Sentiva la collera schiantarsi contro il suo petto con la potenza d'una onda marina, ma nel profondo sapeva che non poteva dargli tutti i torti: indossava perennemente felpe e tute da ginnastica troppo larghe per la sua taglia, i capelli corti destavano dubbi sulla sua appartenenza di genere e quindi sì, spesso la scambiavano per un maschietto dai lineamenti androgini. La cosa non le dispiaceva, eppure non le donava neppure gioia.
In quel negozio fosforeggiante lei non era altro che un pugno in un occhio, allora decise di uscire per immergersi nella calca di gente.
Stava già progettando di tornare a casa, magari dopo sarebbe andata a mangiare una pizza con Armin e Mikasa …
<< Eren >>
Un brivido che partì dalla punte dei capelli percorse tutta la colonna vertebrale e si bloccò, i piedi si incollarono al pavimento e pareva un blocco di cemento tutt'uno con il suolo sottostante. Granitica raggelò sotto il cappotto. Con una lentezza disarmante si voltò ben sapendo a chi appartenesse quella voce che solo lei poteva riconoscere ben distinta in mezzo a quel chiacchiericcio.
Nel momento in cui si voltò vide due pupille tempestose mal celate da qualche ciuffo nero.
<< Scusa, volevo dire Erna >>
La chiamata si limitò ad annuire, non si era offesa affatto, anzi nei suoi sogni la chiamava così e se lo faceva anche nella realtà, le andava più che bene.
Dalla bocca dell'uomo uscì uno schiocco di lingua simile a un sibilo d'un serpente
<< Non mi sembri il tipo che fa acquisti in questo negozio >> lo sguardo scivolò sulla vetrina ove un manichino vestiva un abitino corto dalla stampa floreale, poi cadde su di lei. La squadrò da capo a piede e questo la irritò eccome.
<< Hai qualche problema riguardo il mio abbigliamento? >>
Lui innalzò un sopracciglio scuro e la fulminò con lo sguardo
<< No, il tuo abbigliamento non m'interessa. Potresti girare con un sacco di iuta addosso e non me ne importerebbe un accidente >>

certo che la schiettezza di questo uomo è disarmante”

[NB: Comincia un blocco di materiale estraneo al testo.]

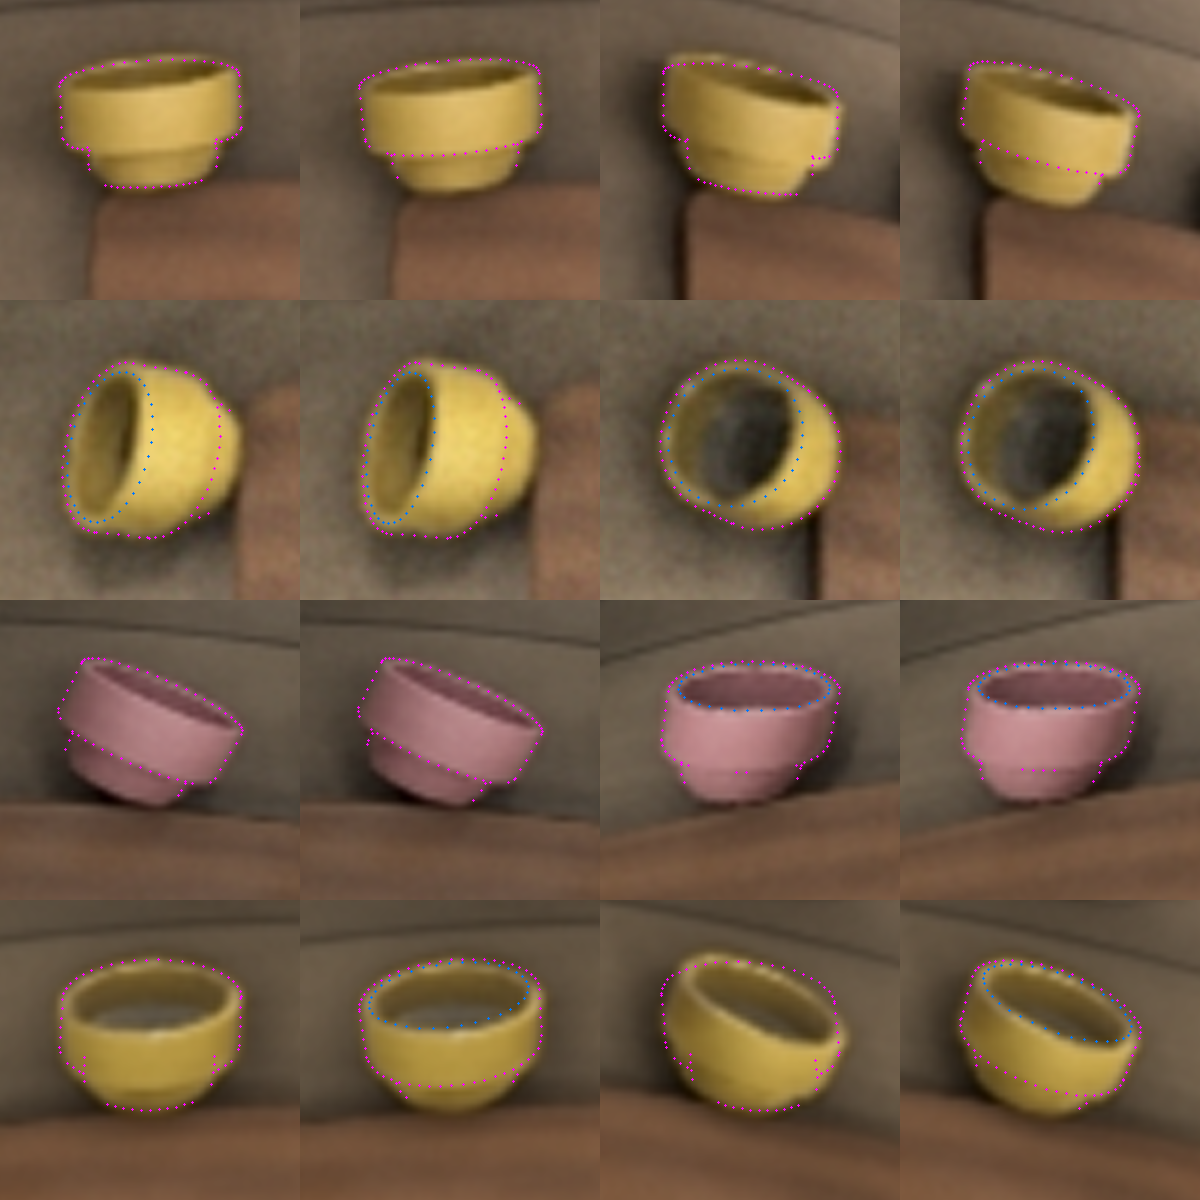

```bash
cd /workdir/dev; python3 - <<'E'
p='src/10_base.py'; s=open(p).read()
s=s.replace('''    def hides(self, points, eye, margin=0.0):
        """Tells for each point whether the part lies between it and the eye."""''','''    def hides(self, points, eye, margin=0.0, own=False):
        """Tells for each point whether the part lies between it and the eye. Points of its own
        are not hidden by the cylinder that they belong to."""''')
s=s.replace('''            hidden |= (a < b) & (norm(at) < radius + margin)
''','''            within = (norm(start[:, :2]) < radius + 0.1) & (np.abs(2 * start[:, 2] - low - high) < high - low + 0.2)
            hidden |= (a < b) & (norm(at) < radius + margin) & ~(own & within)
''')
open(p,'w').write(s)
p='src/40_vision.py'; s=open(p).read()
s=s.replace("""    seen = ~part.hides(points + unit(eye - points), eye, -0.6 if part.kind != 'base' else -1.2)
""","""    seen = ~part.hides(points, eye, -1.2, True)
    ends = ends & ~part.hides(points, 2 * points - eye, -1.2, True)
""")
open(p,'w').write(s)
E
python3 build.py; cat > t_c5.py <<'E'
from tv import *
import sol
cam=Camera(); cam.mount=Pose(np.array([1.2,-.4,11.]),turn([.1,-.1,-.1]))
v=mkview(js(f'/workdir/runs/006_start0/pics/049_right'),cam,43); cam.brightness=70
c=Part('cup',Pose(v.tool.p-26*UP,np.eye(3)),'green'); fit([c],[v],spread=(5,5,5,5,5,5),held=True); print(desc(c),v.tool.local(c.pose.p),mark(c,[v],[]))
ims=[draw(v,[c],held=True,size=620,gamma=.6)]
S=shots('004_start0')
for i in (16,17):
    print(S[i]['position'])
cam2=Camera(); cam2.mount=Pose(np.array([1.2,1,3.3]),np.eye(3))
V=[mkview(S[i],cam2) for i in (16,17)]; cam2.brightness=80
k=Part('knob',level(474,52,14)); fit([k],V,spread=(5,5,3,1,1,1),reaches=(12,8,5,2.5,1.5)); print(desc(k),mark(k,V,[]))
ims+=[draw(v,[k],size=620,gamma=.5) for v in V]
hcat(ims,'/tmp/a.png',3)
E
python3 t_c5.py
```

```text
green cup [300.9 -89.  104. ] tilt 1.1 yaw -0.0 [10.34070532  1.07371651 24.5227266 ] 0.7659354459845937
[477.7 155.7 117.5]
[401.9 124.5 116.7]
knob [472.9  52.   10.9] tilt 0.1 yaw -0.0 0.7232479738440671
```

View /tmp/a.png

<< Andiamo a bere un the >> non lo chiese, lo pronunciò secco, alle orecchie di Erna giunse come un ordine.
<< Il the mi fa schifo >> disse con l'intento di sfasciare il piano. Non disprezzava la bevanda proposta, però non voleva assecondare i suoi comodi.
Gli occhi tempestosi rotearono verso l'alto
<< Allora berrai un caffè, magari una mocciosa come te preferisce un bicchiere di latte >>
Lei spalancò le palpebre, diavolo la stava insultando a più non posso con una facilità a dir poco allarmante.
<< Forza, offro io >> voltò le spalle e si incamminò, lei si affiancò a lui per potergli dire
<< Che ti credi che non abbia i soldi per pagarmi un caffè? >>
<< Un caffè sì, ma forse non ne hai abbastanza per un bicchiere di latte >>


Entrarono nel primo bar che incontrarono, era piccolo sobrio e poco affollato. Appena presero posto al tavolo entrambi si levarono i soprabiti Erna lo guardò e comprese il motivo per cui l'aveva squadrata con quella nota disgustata. Lo facevano tutti, eppure lui era in un certo senso giustificato dal fatto che era impeccabile.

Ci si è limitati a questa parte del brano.